Supply chain disruptions may have lessened, but some of that has been on the back of seasonal factors that are starting to turn. Future potential problems lie ahead from the expiration of the California Longshoreman's Union contract on July 1. The current covid-related lockdowns in Shanghai and now Beijing will likely also strain supply chains once again.
What’s a Central Banker to Do?
Against this backdrop, the Federal Reserve Bank is in a difficult position. Typically, we enter a Fed tightening cycle when we start to run out of labor at the end of a multi-year expansion and have relatively high debt burdens. Today we are only a year past the time our GDP recovered from the downturn of early 2020, we have millions of job seekers and the kind of rising labor force participation that policymakers want to foster, and both corporate and household debt burdens are highly manageable. Yet, the Fed must address inflation. Our expectation is that the Fed will be very aggressive in its anti-inflation messaging and in lifting the fed funds rate to a "neutral" level (neither restrictive nor expansionary), estimated to be about 2.4%. This is consistent with the aggressive 0.50% rates hikes currently being discussed.
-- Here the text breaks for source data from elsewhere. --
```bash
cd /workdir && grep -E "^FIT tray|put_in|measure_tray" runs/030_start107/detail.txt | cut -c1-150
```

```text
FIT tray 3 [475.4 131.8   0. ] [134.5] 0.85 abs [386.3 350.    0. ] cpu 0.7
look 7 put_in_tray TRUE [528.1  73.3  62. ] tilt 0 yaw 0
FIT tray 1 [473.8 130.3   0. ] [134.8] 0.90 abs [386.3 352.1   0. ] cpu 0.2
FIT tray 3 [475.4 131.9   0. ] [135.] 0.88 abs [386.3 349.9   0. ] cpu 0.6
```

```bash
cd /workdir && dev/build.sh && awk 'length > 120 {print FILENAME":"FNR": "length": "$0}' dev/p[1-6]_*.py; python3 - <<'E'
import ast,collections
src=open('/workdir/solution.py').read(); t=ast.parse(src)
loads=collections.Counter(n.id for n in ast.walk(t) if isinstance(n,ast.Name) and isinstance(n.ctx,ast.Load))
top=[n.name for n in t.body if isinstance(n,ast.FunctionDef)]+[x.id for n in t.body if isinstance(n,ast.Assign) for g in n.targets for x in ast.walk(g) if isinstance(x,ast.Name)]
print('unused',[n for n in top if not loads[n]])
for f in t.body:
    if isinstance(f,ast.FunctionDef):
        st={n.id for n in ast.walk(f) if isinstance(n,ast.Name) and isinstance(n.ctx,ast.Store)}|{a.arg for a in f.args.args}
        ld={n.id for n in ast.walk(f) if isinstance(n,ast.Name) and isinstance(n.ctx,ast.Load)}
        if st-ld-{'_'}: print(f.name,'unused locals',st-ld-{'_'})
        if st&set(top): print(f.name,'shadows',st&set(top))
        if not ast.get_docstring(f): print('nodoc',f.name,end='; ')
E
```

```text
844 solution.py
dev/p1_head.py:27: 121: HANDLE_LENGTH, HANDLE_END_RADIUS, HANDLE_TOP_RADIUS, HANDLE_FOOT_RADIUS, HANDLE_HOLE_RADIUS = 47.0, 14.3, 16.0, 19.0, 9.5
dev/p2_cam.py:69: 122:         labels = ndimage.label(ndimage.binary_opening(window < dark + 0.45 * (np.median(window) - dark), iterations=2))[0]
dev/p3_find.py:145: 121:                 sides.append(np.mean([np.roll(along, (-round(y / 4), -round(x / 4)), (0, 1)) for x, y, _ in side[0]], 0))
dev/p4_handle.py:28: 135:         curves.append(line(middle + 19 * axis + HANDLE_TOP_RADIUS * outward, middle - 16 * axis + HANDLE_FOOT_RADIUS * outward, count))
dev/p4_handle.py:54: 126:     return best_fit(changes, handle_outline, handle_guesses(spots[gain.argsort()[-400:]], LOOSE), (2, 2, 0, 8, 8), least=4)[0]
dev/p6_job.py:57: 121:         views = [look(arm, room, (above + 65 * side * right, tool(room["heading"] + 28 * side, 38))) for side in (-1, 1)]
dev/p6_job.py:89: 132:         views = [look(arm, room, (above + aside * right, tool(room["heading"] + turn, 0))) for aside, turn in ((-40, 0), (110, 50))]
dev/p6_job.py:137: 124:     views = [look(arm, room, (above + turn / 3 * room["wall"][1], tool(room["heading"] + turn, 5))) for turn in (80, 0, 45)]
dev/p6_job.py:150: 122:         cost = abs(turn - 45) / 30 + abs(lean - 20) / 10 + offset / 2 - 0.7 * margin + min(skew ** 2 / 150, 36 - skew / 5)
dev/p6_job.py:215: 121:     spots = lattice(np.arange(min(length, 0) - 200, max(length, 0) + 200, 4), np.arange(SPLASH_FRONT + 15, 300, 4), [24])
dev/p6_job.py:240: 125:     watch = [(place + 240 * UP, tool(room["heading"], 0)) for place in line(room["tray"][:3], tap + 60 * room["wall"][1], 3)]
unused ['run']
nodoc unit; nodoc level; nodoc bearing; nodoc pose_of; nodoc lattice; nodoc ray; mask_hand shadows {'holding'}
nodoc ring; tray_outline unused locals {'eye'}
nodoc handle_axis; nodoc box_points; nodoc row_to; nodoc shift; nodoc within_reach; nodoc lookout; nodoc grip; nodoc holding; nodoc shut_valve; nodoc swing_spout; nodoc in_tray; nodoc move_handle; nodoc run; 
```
The question will be whether the Fed continues on such an aggressive path once a neutral level has been achieved. Our belief is that inflationary pressures will have subsided—not completely—but sufficiently for the central bank to pause or slow the rate of interest rate increases. This prospective path is one that has a substantially lower risk of a recession, and whose economic outcomes would be in line with a typical multi-year expansion.
Conclusion
Unacceptably high inflation is not going away anytime soon, but the forces of inflation are abating. The critical need for the Fed to manage inflation expectations fosters a multi-quarter period of "ugly" headlines of high inflation and aggressive central bank rate hikes. However, a recession is neither a foregone conclusion nor even the base case. Assuming that the Fed can continue to hold inflation expectations reasonably "anchored," our central bank should have more leeway by next year to balance price stability with continued economic growth. Looking through the furor, businesses will continue to add to their payrolls and find alternatives to supply challenges. Consumers will struggle to keep up with inflation over the short term but over the longer term, workers will be empowered and our consumer-oriented economy will advance.